Les précédents anglais et allemands
Cette articulation entre groupe anti-musulmans et hooligans n’est pas inédite. En Angleterre, l’English Defense League (EDL), formée en 2009, a pioché ses cadres parmi les «firmes» du royaume, groupes structurés d’ultras plus intéressés par la violence que les scores des matchs. De fait, le meneur de l’EDL avait pris le pseudonyme de «Tommy Robinson», figure tutélaire des hooligans de Lutton.
En Allemagne, le mouvement islamophobe Pegida a engendré la branche «Hogesa», acronyme de «Hooligans gegen salifesten» («les hooligans contre les salafistes»), capable de rassembler plusieurs milliers de sympathisants à Cologne en octobre dernier. Le Spiegel s’alarmait dès 2014 de cette «nouvelle alliance entre néonazis et hooligans». Il n’est donc pas étonnant de voir la Belgique reproduire ce modèle, d’autant que son supporteurisme est organisé sur le modèle anglais, en «firmes» concurrentes. «On sait aussi que les radicaux d’Anderlecht [qui représentaient le gros des troupes dimanche place de la Bourse, ndlr] ont des contacts avec les hooligans allemands», note Manuel Abramowicz.

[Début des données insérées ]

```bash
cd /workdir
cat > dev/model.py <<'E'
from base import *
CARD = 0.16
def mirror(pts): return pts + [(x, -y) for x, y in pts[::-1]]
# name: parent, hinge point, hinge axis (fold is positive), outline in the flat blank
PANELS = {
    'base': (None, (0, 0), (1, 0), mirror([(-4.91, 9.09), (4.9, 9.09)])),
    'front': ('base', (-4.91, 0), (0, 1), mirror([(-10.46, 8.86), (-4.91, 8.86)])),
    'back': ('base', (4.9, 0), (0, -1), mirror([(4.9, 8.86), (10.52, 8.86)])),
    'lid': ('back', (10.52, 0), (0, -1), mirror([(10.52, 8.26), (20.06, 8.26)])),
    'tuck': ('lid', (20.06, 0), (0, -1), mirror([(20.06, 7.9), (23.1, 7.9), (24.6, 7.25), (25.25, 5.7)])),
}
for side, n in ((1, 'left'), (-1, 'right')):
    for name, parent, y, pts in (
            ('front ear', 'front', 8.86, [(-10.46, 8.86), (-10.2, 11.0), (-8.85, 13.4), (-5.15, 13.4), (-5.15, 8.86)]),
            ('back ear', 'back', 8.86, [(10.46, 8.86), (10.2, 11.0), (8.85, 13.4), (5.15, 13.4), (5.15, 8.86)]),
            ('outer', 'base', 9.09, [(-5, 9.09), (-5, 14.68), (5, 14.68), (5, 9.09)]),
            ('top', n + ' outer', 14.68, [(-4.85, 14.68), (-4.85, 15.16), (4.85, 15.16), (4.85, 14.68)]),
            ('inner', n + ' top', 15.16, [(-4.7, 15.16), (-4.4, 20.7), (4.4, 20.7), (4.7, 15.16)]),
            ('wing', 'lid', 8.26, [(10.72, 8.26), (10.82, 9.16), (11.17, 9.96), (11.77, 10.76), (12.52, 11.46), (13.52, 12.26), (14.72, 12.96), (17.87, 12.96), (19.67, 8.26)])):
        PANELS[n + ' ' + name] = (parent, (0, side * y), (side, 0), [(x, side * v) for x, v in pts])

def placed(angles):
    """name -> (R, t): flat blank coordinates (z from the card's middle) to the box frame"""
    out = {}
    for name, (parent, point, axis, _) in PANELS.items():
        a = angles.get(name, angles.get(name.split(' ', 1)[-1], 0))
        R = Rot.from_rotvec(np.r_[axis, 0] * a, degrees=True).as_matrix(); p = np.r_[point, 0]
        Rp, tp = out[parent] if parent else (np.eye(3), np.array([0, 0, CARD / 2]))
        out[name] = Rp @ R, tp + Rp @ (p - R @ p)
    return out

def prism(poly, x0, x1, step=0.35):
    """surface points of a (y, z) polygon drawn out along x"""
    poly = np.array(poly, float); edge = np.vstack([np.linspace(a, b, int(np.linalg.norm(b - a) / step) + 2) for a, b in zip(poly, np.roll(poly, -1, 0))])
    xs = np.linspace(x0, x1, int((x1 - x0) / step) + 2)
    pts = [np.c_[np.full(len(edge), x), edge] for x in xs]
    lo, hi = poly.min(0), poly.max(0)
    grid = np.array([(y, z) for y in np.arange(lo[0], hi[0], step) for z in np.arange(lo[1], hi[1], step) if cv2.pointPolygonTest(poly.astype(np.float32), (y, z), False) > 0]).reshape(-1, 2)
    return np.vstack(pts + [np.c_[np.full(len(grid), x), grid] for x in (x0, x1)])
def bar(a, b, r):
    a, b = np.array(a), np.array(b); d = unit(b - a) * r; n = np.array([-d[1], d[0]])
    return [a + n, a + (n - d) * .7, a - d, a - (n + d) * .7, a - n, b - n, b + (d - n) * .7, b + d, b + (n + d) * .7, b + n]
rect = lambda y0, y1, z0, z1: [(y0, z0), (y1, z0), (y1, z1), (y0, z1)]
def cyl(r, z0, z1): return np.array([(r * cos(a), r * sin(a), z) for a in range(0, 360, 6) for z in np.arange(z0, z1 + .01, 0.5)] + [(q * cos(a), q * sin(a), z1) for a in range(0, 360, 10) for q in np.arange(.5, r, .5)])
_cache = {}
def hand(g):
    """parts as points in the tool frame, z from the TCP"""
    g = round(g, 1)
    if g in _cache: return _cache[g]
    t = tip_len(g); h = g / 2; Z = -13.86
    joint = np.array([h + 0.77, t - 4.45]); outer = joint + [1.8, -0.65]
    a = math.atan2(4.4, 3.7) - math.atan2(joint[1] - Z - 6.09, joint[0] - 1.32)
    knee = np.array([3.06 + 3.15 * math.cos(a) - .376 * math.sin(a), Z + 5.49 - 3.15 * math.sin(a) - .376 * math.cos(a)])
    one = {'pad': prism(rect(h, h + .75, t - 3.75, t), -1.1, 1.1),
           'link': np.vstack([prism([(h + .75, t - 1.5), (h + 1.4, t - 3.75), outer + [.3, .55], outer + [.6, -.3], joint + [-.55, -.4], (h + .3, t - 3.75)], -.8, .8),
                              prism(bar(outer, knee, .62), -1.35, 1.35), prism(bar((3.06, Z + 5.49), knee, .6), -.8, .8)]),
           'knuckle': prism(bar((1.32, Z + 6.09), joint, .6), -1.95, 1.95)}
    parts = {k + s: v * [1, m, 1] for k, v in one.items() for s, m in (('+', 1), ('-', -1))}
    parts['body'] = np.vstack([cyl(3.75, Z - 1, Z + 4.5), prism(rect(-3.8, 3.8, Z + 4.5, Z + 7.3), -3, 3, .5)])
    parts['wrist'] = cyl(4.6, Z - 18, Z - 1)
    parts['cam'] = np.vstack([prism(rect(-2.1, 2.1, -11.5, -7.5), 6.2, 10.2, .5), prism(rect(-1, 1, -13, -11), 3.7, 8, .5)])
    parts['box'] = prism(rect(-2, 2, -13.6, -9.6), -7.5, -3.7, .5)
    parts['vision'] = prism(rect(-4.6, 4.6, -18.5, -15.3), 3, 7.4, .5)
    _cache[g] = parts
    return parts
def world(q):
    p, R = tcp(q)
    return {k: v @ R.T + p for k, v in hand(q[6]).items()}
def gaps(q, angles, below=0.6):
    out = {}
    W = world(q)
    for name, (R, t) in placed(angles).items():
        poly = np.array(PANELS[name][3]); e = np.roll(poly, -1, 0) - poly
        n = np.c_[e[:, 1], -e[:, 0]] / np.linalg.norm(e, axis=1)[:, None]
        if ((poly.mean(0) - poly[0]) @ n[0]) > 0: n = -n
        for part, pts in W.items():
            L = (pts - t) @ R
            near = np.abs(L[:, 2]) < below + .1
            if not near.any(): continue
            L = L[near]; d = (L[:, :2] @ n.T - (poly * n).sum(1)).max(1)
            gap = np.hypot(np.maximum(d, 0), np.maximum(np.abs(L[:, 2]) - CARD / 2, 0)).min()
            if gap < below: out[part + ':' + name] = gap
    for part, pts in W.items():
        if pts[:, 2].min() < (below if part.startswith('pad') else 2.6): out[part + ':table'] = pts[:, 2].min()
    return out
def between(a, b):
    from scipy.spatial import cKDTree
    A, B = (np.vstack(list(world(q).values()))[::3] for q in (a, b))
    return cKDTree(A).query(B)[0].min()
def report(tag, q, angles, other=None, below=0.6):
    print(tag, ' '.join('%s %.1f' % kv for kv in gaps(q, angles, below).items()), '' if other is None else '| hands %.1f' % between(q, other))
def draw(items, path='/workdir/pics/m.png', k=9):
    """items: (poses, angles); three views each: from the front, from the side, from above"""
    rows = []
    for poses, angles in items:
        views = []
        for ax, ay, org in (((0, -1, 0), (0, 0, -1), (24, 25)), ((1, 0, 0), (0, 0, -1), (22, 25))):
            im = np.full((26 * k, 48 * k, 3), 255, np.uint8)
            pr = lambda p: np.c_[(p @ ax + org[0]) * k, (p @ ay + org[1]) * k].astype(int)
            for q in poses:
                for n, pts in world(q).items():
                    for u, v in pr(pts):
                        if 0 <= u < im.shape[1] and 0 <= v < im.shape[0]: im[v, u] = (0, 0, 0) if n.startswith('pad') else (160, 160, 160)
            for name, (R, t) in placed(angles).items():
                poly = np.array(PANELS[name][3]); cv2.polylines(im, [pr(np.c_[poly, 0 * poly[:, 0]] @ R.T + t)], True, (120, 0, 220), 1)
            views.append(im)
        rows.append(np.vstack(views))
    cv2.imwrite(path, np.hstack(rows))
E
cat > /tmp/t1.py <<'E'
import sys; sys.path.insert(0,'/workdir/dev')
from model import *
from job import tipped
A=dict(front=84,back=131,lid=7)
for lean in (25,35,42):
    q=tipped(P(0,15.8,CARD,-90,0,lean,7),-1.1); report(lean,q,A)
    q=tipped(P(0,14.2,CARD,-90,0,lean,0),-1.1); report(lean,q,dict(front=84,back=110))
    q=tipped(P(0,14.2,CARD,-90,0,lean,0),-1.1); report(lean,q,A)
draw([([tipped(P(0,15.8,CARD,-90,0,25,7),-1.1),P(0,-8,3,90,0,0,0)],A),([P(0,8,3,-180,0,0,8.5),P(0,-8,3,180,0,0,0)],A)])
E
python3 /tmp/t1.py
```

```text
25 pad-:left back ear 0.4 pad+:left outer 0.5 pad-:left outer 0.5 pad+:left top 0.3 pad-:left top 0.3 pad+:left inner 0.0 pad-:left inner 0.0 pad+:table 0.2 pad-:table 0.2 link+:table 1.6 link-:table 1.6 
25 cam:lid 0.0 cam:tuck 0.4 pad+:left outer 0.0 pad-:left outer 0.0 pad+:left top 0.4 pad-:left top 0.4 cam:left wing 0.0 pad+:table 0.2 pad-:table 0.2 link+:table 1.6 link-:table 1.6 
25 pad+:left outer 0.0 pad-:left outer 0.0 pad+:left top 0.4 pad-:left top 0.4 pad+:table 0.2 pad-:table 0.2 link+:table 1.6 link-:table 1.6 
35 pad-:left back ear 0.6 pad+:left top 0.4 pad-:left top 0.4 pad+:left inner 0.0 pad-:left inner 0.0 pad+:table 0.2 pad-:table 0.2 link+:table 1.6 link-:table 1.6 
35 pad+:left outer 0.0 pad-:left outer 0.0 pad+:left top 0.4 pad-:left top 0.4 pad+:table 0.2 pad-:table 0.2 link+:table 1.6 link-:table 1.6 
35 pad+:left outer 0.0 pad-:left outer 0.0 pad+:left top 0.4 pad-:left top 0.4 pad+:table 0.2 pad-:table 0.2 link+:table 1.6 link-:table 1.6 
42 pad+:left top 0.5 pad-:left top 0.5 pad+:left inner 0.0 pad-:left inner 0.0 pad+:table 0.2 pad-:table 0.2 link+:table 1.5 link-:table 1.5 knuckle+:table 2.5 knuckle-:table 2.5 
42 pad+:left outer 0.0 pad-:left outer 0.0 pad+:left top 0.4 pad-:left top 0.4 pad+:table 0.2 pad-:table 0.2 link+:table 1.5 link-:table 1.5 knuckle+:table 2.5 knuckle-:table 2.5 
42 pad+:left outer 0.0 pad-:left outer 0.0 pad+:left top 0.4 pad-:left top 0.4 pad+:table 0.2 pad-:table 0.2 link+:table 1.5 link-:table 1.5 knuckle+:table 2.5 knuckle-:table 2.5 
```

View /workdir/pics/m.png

«Ce ne sont pas des mouvements anodins, souligne le politologue Jean-Yves Camus. On a affaire à des centaines de militants durs et très organisés, qu’on peut regrouper facilement et qui essaiment sur le continent.» Pour ce spécialiste des mouvements d’extrême droite européens, il y a une certaine logique à voir ce type de rassemblement à Bruxelles : «On le sait, la centralité de la Belgique est une de ses principales spécificités. On peut y venir facilement d’Allemagne, de France ou des Pays-Bas. C’est donc un carrefour pour tout le monde, pas que pour les islamistes fanatiques.» Pour preuve, Génération identitaire, déclinaison «jeunesse» du Bloc identitaire français, appelle à «une grande manifestation européenne» samedi sur la place communale de Molenbeek, avec pour slogan «expulsons les islamistes». Un rassemblement interdit par la bourgmestre de la commune, Françoise Schepmans. Les événements de la place de la Bourse ont néanmoins prouvé que les identitaires locaux se passaient de la bénédiction des autorités.